VB6/VBA uses deterministic approach to destoying objects. Each object stores number of references to itself. When the number reaches zero, the object is destroyed.
Object variables are guaranteed to be cleaned (set to Nothing
) when they go out of scope, this decrements the reference counters in their respective objects. No manual action required.
There are only two cases when you want an explicit cleanup:
When you want an object to be destroyed before its variable goes out of scope (e.g., your procedure is going to take long time to execute, and the object holds a resource, so you want to destroy the object as soon as possible to release the resource).
When you have a circular reference between two or more objects.
If objectA
stores a references to objectB
, and objectB
stores a reference to objectA
, the two objects will never get destroyed unless you brake the chain by explicitly setting objectA.ReferenceToB = Nothing
or objectB.ReferenceToA = Nothing
.
The code snippet you show is wrong. No manual cleanup is required. It is even harmful to do a manual cleanup, as it gives you a false sense of more correct code.
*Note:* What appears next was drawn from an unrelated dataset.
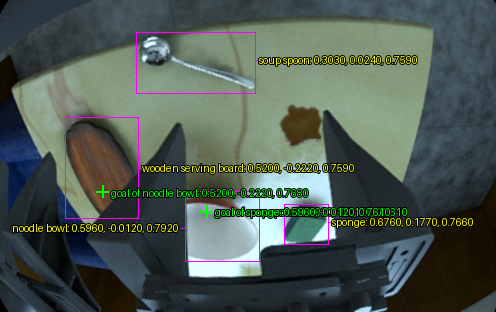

If you have a variable at a class level, it will be cleaned/destroyed when the class instance is destructed. You can destroy it earlier if you want (see item 1.
).
If you have a variable at a module level, it will be cleaned/destroyed when your program exits (or, in case of VBA, when the VBA project is reset). You can destroy it earlier if you want (see item 1.
).
Access level of a variable (public vs. private) does not affect its life time.